Saturday, January 15, 2011
Economists fear 2008 repeat as corn, soya bean prices rise
SINGAPORE -- Global economists are warning that the world might see a repeat of the 2008 food crisis after corn and soya bean prices hit 21/2-year highs this week.
On Wednesday, corn and soya bean jumped 4 percent to US$5.93 and US$13.86 a bushel respectively following a United States Agriculture Department announcement that corn production was on course to drop 5 percent this year and soya bean output was likely to fall 1 percent.
And late Thursday, the price of both crops hiked again, with corn trading at US$6.38 and soya at US$14.18 a bushel.
Supplies of the two commodities have been depleted by demand for corn-based ethanol and a sharp fall in 2010 production of both corn and soya bean.
Corn and soya are used extensively as feed for livestock and experts predict the tightening supply and rising cost of the crops will force up meat and dairy prices.
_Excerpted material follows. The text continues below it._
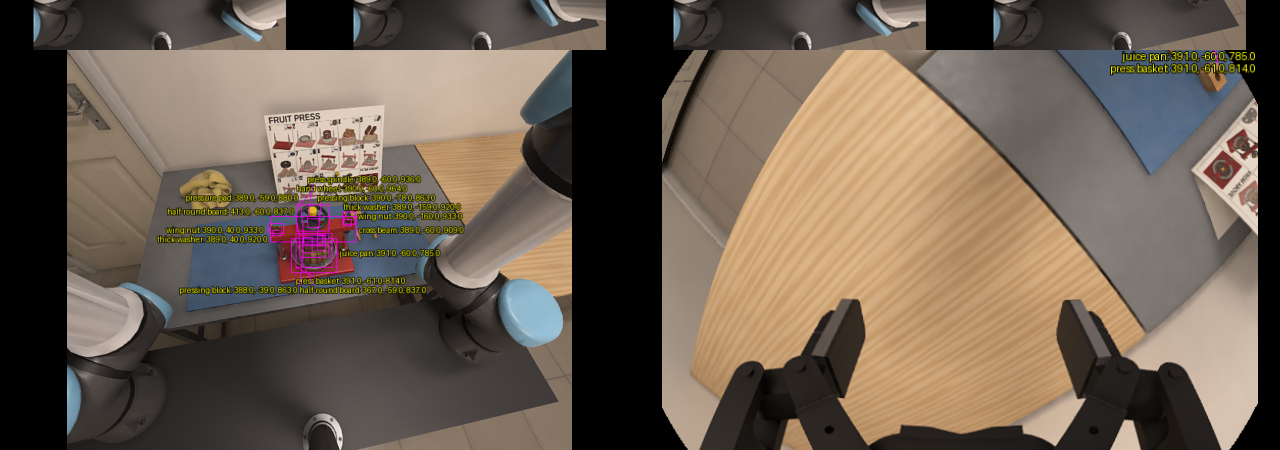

Livestock prices have already begun climbing, with cattle futures setting a record on Wednesday night and hogs reaching an eight-month high.
Economists from the World Bank are alarmed about the rapid rises and fear the impact of escalating food inflation on the developing world.
“Although real food prices in most developing countries have not increased as much as those measured in U.S. dollars, they have risen sharply in some poor countries,” the World Bank noted in its latest Global Economic Prospects report.
Economist Chua Hak Bin from Bank of America Merrill Lynch expects many South-east Asian countries to be hard-hit by the rocketing prices, as a disproportionately large amount of consumer spending in the region goes on food.
“In the Philippines, it's 49 percent of their consumer price index basket, in Indonesia it is 38 percent, Thailand 35 percent, Malaysia 34 percent,” he said at a media briefing.
Dr Chua pointed out that the situation was not currently as serious as the 2008 food crisis.
The prices of major staples, such as rice and oil, had not increased as much as other commodities. Over the past six months, rice has risen 30 percent and crude oil 19 percent. In contrast, corn has surged 84 percent and soya bean is now 39 percent higher.
Citigroup economist Kit Wei Zheng added that Singapore was not likely to be significantly affected by the runaway food prices. He noted that during the 2008 food crisis, food prices in Singapore increased at a much slower rate than the United Nations' Food Price Index.
For 2012, growth in the global economy is estimated at 3.6 percent.
Threats that could derail the recovery include the euro zone debt crisis and volatile capital flows as well as commodity prices, the World Bank added.